Amy pressed her fingertips to the table's familiar contours. "You're leaving, aren't you?"
"I can't be a foreman forever," Phin said. "I like working for the Hamilton outfit, but I want to have my own place someday. Your father promised to set me up with a few acres of land and some horses."
It was true, and Phin had earned it, but she still bit her lip at the thought of him leaving. Papa would hire a new foreman, and for Amy, the struggle to be accepted and not sent away to the kitchen would begin anew.
"Hey," Phin said. "Why the long face? I'll still be your friend. Seeing how Johanna doesn't know a soul 'round here, she's going to need a maid-of-honor for the wedding. Would you do us the honor?"
Amy slapped her hips. "What's with you and everybody else wanting to see me six inches deep in petticoats?"
Phin eyed her as he would a stubborn filly. "Maybe you should think about getting married too."
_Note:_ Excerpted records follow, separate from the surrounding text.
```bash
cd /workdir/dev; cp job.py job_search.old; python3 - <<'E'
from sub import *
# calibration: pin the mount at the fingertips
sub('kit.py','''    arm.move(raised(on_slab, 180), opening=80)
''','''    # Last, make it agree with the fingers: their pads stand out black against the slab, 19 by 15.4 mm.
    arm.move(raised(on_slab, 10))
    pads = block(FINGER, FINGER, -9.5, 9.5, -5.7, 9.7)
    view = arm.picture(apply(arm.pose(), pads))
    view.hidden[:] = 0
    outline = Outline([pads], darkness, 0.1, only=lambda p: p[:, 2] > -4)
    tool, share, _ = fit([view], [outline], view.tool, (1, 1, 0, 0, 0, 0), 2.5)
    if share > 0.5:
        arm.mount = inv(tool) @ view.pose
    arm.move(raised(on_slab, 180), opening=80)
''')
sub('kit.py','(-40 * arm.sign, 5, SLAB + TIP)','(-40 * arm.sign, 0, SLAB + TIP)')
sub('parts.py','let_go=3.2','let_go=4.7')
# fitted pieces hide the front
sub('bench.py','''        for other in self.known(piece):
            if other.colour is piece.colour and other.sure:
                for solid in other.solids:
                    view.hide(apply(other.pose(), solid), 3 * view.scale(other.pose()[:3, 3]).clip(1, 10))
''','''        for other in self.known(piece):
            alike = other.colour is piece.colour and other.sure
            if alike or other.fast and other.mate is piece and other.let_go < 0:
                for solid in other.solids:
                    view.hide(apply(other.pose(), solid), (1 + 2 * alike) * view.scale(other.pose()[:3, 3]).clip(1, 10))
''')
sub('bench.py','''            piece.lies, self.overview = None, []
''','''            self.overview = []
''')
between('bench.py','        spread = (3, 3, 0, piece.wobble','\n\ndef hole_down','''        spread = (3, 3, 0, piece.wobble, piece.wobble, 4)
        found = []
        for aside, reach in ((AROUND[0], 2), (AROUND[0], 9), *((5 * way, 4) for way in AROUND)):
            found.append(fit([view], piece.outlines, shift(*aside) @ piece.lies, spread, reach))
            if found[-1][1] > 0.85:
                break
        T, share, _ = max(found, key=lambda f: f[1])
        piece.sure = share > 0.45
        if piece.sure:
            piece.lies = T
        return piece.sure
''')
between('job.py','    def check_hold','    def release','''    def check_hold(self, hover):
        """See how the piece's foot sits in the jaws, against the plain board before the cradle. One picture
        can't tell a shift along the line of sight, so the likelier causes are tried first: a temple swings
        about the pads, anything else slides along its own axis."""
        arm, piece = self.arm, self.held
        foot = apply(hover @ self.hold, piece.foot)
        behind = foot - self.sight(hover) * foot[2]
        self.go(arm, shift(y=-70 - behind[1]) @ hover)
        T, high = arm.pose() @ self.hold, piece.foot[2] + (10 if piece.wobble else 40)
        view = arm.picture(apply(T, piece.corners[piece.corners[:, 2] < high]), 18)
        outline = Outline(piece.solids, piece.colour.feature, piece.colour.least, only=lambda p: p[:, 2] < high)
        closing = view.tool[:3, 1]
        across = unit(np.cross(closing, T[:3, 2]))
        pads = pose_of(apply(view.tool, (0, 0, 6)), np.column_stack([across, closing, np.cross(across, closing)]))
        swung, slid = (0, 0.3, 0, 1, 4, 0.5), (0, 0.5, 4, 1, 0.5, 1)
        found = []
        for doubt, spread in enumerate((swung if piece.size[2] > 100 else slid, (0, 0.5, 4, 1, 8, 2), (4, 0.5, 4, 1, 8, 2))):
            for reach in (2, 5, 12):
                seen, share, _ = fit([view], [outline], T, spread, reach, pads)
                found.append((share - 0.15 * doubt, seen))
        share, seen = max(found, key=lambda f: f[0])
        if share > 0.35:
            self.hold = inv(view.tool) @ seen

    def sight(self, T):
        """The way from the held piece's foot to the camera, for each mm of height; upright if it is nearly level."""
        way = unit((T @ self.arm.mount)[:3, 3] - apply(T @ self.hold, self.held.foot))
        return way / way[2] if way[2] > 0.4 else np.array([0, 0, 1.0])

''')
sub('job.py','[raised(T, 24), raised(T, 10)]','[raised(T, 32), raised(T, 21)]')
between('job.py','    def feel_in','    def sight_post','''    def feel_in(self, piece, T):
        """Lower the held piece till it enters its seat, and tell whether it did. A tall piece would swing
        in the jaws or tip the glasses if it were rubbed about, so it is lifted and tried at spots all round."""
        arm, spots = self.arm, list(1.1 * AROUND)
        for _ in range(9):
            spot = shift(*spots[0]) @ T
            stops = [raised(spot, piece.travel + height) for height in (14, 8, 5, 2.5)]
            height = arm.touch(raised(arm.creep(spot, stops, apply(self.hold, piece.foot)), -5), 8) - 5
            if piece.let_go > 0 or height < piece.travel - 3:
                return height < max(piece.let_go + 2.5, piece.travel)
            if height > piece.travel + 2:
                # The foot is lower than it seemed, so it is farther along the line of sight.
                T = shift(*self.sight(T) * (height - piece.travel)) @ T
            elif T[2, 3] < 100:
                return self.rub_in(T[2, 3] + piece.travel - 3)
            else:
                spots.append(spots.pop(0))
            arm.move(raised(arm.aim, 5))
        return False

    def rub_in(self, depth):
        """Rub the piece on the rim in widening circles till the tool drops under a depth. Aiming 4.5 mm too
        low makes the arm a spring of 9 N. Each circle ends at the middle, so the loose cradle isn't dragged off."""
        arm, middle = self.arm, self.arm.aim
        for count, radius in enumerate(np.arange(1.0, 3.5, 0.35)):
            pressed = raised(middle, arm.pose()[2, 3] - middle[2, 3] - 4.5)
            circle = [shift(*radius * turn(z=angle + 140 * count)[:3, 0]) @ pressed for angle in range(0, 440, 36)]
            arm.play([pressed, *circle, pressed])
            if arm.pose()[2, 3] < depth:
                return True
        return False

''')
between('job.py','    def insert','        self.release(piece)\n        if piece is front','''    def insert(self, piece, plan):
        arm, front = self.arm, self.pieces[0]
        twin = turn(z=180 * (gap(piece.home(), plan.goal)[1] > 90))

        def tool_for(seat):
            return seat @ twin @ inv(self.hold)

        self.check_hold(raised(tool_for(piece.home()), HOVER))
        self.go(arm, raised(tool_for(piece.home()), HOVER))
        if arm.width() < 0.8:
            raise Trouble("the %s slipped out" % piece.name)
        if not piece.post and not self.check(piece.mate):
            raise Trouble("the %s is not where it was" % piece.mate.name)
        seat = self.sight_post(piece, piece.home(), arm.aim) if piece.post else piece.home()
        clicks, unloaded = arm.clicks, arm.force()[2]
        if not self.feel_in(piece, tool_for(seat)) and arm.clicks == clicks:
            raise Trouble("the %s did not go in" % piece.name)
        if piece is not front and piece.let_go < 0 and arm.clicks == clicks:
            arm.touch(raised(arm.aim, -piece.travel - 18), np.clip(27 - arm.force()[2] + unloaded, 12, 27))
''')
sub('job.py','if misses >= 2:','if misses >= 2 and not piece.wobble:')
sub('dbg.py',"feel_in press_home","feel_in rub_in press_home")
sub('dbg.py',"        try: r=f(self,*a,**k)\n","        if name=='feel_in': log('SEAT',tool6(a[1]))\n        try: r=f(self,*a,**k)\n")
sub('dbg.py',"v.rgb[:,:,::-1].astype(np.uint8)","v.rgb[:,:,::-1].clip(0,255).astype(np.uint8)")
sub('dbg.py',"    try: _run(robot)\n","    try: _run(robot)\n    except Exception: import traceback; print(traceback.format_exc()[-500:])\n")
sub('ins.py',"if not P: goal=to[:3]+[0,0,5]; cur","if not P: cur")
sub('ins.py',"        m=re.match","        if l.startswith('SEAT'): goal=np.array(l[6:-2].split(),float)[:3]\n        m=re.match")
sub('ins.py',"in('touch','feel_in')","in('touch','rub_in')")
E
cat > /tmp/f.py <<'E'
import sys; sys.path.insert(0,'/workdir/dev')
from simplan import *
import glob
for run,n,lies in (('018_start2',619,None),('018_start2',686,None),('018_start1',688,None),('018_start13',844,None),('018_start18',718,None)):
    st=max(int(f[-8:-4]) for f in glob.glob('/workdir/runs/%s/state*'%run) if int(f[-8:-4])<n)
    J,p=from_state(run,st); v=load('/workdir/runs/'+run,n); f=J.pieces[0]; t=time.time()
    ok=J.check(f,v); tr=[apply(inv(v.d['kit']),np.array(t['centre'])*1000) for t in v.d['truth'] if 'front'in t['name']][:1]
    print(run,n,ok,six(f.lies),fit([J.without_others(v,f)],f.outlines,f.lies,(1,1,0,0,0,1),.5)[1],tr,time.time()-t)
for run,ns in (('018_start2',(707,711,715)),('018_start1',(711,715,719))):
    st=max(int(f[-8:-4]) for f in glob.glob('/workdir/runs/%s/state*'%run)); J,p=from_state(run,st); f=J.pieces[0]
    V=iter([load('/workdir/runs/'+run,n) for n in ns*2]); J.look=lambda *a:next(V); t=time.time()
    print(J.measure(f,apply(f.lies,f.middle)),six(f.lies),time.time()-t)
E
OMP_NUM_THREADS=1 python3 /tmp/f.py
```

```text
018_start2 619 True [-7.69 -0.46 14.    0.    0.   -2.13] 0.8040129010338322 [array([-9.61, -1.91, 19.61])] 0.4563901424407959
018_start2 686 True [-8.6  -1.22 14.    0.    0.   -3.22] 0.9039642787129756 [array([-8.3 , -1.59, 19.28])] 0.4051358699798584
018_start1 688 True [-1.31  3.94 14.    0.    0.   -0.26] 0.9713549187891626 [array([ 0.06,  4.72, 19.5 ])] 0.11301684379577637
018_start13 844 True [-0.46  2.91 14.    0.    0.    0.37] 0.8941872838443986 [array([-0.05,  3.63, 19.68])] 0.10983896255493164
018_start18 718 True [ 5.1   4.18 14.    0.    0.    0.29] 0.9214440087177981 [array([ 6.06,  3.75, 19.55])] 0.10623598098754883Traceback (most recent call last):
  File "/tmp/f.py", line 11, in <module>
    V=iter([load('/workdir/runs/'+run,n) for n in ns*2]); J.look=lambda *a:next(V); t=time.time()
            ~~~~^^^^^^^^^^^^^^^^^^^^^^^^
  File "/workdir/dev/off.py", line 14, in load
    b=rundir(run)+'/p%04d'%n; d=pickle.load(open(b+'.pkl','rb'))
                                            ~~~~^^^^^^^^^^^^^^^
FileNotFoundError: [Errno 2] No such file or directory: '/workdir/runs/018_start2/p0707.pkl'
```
Not that topic again. It was why Amy hadn't been in town for weeks. The whispers and glances made her feel like the only unmarried twenty-year-old on the face of earth. "Where did you meet her?" she asked instead of answering. "She new in town?"
Shaving soap dripped onto Phin's shirt, and he wiped it away. Then he found a few more spatters that needed his attention.
"Phin?"
"I haven't exactly met her yet."
"What do you mean?" She eyed him suspiciously.
Phin drew in air as if he were about to face a lynch mob. "I put an advert in three fancy eastern papers, and I got an answer from a young lady in Boston."
"You advertised for a wife?" Amy had heard of that but never understood it. What kind of self-respecting woman would sell herself to a complete stranger? "You're kidding."
His gaze veered away from hers. "I knew you'd think it tomfoolery, but you gotta understand. There's nary an unwed woman in town and none who'd have me, so..."
"There are a few
."
Phin snorted. "Yeah, the likes of Ella Williams and Fanny Henderson. No, thanks."
"So you thought you'd just order yourself a woman from the catalog, like you'd order a new saddle?"
"What's a feller to do if he's aimin' to marry? Since you won't have me."
His grin was contagious. Amy could never stay angry with her friend for long. "So... Johanna Bruggeman." She risked another quick glance at the picture of the smiling woman. "Is that a German name?"